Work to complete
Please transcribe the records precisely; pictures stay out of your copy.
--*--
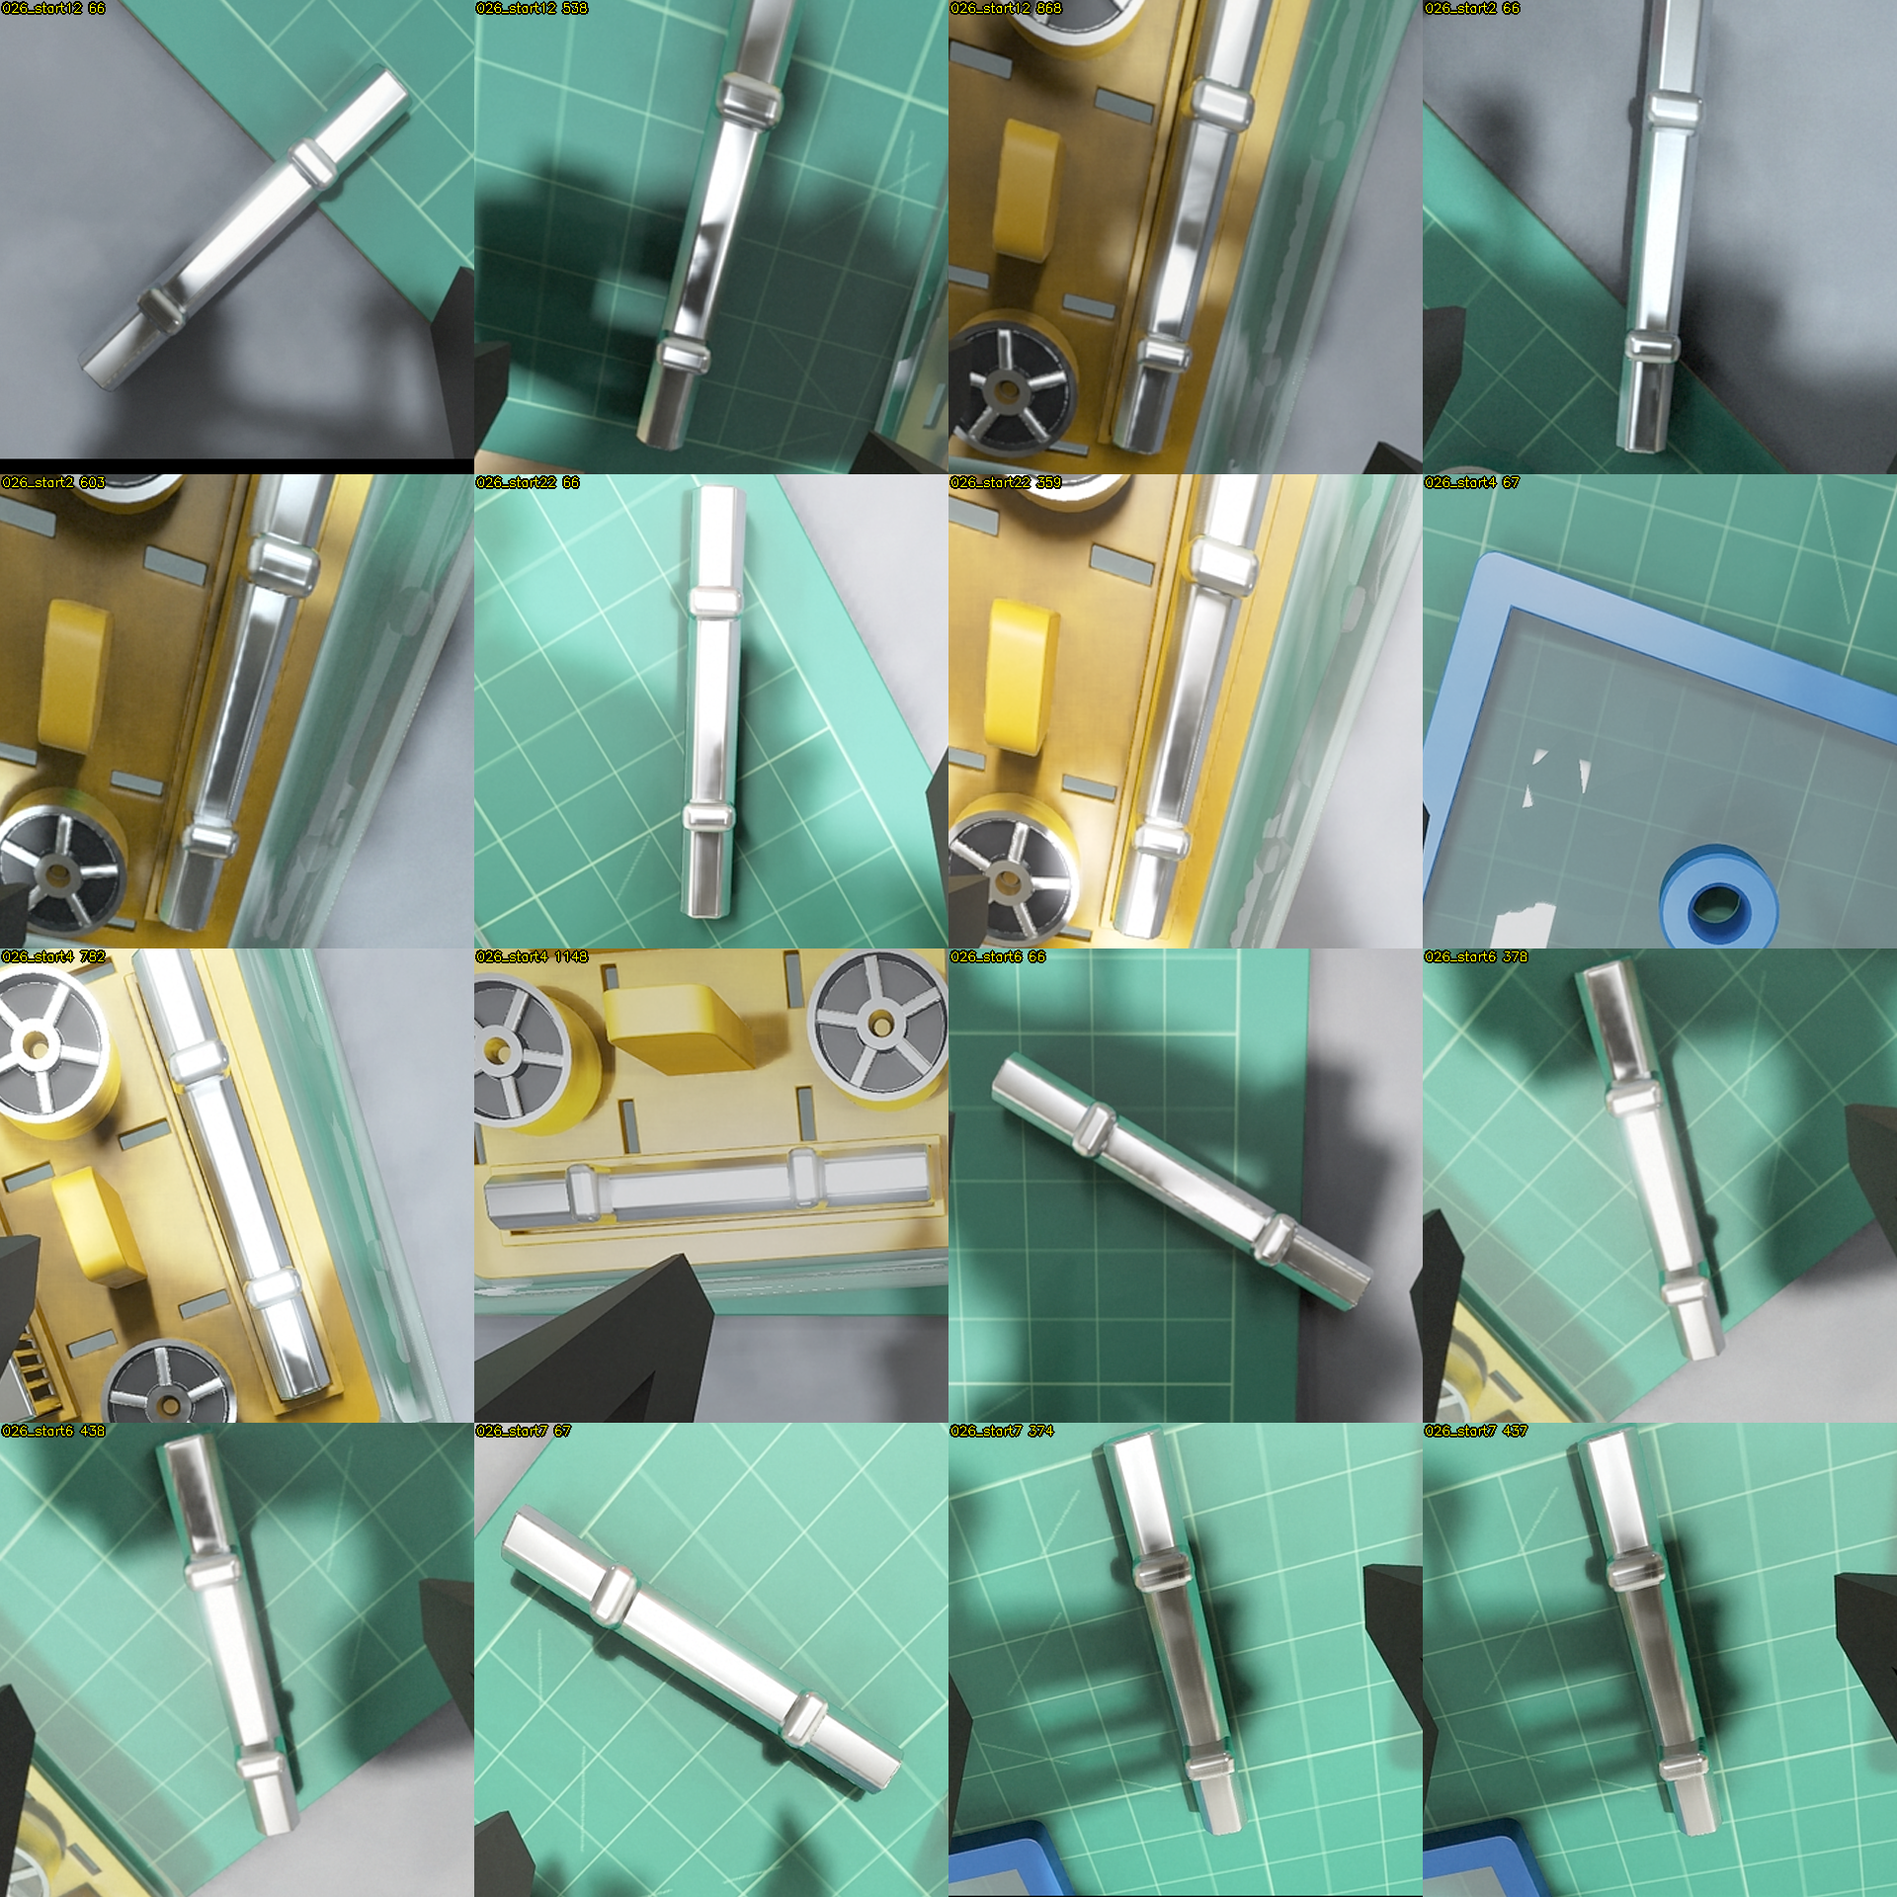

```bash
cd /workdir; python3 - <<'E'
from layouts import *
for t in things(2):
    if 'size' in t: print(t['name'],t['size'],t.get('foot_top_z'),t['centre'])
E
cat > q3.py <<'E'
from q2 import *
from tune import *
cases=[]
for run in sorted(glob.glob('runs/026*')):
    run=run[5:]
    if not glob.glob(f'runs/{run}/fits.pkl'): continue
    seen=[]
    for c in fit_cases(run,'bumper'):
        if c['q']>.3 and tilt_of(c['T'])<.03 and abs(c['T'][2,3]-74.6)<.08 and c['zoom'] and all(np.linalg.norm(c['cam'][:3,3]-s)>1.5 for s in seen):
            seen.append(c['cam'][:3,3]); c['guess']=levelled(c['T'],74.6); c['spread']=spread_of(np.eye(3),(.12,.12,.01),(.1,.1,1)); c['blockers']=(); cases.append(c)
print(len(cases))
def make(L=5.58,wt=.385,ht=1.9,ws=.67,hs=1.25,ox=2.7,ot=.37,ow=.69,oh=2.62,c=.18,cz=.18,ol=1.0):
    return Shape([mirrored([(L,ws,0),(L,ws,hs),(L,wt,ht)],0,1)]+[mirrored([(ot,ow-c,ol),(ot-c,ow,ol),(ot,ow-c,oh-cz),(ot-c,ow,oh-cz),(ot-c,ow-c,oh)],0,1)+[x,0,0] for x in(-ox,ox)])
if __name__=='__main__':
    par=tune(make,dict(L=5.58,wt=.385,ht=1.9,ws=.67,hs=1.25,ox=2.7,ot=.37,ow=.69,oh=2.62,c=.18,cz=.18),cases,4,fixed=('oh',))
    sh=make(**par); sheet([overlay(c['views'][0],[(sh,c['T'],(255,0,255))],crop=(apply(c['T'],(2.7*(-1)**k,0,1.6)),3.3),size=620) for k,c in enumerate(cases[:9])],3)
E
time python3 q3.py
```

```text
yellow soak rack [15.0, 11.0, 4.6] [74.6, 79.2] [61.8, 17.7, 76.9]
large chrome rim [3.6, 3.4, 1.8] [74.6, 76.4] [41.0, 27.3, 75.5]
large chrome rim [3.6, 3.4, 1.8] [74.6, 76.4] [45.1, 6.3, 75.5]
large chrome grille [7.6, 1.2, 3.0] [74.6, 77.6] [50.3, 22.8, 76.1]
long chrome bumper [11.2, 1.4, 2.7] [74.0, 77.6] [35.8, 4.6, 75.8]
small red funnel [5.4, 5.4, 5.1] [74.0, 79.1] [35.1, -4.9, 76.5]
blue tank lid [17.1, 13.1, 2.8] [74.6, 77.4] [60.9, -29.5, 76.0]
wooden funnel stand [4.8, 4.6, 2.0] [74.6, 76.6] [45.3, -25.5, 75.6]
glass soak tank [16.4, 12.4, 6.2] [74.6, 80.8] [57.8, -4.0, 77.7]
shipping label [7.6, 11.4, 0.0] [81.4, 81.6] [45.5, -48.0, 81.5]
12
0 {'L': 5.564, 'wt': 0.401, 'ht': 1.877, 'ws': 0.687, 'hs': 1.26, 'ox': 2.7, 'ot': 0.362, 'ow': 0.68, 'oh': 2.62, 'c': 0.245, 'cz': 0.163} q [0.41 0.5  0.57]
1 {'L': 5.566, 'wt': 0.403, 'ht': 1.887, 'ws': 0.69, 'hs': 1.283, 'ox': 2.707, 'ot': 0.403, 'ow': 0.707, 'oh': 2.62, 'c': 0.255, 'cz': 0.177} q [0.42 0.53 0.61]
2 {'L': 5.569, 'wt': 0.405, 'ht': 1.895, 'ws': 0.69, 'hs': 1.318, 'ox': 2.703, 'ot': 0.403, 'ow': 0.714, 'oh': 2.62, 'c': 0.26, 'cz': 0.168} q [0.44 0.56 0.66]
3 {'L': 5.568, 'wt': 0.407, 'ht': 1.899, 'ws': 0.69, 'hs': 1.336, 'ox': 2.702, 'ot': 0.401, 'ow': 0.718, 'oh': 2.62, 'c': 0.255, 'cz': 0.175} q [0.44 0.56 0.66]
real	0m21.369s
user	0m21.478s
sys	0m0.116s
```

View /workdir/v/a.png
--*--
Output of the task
```bash
cd /workdir; python3 - <<'E'
from layouts import *
for t in things(2):
    if 'size' in t: print(t['name'],t['size'],t.get('foot_top_z'),t['centre'])
E
cat > q3.py <<'E'
from q2 import *
from tune import *
cases=[]
for run in sorted(glob.glob('runs/026*')):
    run=run[5:]
    if not glob.glob(f'runs/{run}/fits.pkl'): continue
    seen=[]
    for c in fit_cases(run,'bumper'):
        if c['q']>.3 and tilt_of(c['T'])<.03 and abs(c['T'][2,3]-74.6)<.08 and c['zoom'] and all(np.linalg.norm(c['cam'][:3,3]-s)>1.5 for s in seen):
            seen.append(c['cam'][:3,3]); c['guess']=levelled(c['T'],74.6); c['spread']=spread_of(np.eye(3),(.12,.12,.01),(.1,.1,1)); c['blockers']=(); cases.append(c)
print(len(cases))
def make(L=5.58,wt=.385,ht=1.9,ws=.67,hs=1.25,ox=2.7,ot=.37,ow=.69,oh=2.62,c=.18,cz=.18,ol=1.0):
    return Shape([mirrored([(L,ws,0),(L,ws,hs),(L,wt,ht)],0,1)]+[mirrored([(ot,ow-c,ol),(ot-c,ow,ol),(ot,ow-c,oh-cz),(ot-c,ow,oh-cz),(ot-c,ow-c,oh)],0,1)+[x,0,0] for x in(-ox,ox)])
if __name__=='__main__':
    par=tune(make,dict(L=5.58,wt=.385,ht=1.9,ws=.67,hs=1.25,ox=2.7,ot=.37,ow=.69,oh=2.62,c=.18,cz=.18),cases,4,fixed=('oh',))
    sh=make(**par); sheet([overlay(c['views'][0],[(sh,c['T'],(255,0,255))],crop=(apply(c['T'],(2.7*(-1)**k,0,1.6)),3.3),size=620) for k,c in enumerate(cases[:9])],3)
E
time python3 q3.py
```

```text
yellow soak rack [15.0, 11.0, 4.6] [74.6, 79.2] [61.8, 17.7, 76.9]
large chrome rim [3.6, 3.4, 1.8] [74.6, 76.4] [41.0, 27.3, 75.5]
large chrome rim [3.6, 3.4, 1.8] [74.6, 76.4] [45.1, 6.3, 75.5]
large chrome grille [7.6, 1.2, 3.0] [74.6, 77.6] [50.3, 22.8, 76.1]
long chrome bumper [11.2, 1.4, 2.7] [74.0, 77.6] [35.8, 4.6, 75.8]
small red funnel [5.4, 5.4, 5.1] [74.0, 79.1] [35.1, -4.9, 76.5]
blue tank lid [17.1, 13.1, 2.8] [74.6, 77.4] [60.9, -29.5, 76.0]
wooden funnel stand [4.8, 4.6, 2.0] [74.6, 76.6] [45.3, -25.5, 75.6]
glass soak tank [16.4, 12.4, 6.2] [74.6, 80.8] [57.8, -4.0, 77.7]
shipping label [7.6, 11.4, 0.0] [81.4, 81.6] [45.5, -48.0, 81.5]
12
0 {'L': 5.564, 'wt': 0.401, 'ht': 1.877, 'ws': 0.687, 'hs': 1.26, 'ox': 2.7, 'ot': 0.362, 'ow': 0.68, 'oh': 2.62, 'c': 0.245, 'cz': 0.163} q [0.41 0.5  0.57]
1 {'L': 5.566, 'wt': 0.403, 'ht': 1.887, 'ws': 0.69, 'hs': 1.283, 'ox': 2.707, 'ot': 0.403, 'ow': 0.707, 'oh': 2.62, 'c': 0.255, 'cz': 0.177} q [0.42 0.53 0.61]
2 {'L': 5.569, 'wt': 0.405, 'ht': 1.895, 'ws': 0.69, 'hs': 1.318, 'ox': 2.703, 'ot': 0.403, 'ow': 0.714, 'oh': 2.62, 'c': 0.26, 'cz': 0.168} q [0.44 0.56 0.66]
3 {'L': 5.568, 'wt': 0.407, 'ht': 1.899, 'ws': 0.69, 'hs': 1.336, 'ox': 2.702, 'ot': 0.401, 'ow': 0.718, 'oh': 2.62, 'c': 0.255, 'cz': 0.175} q [0.44 0.56 0.66]
real	0m21.369s
user	0m21.478s
sys	0m0.116s
```

View /workdir/v/a.png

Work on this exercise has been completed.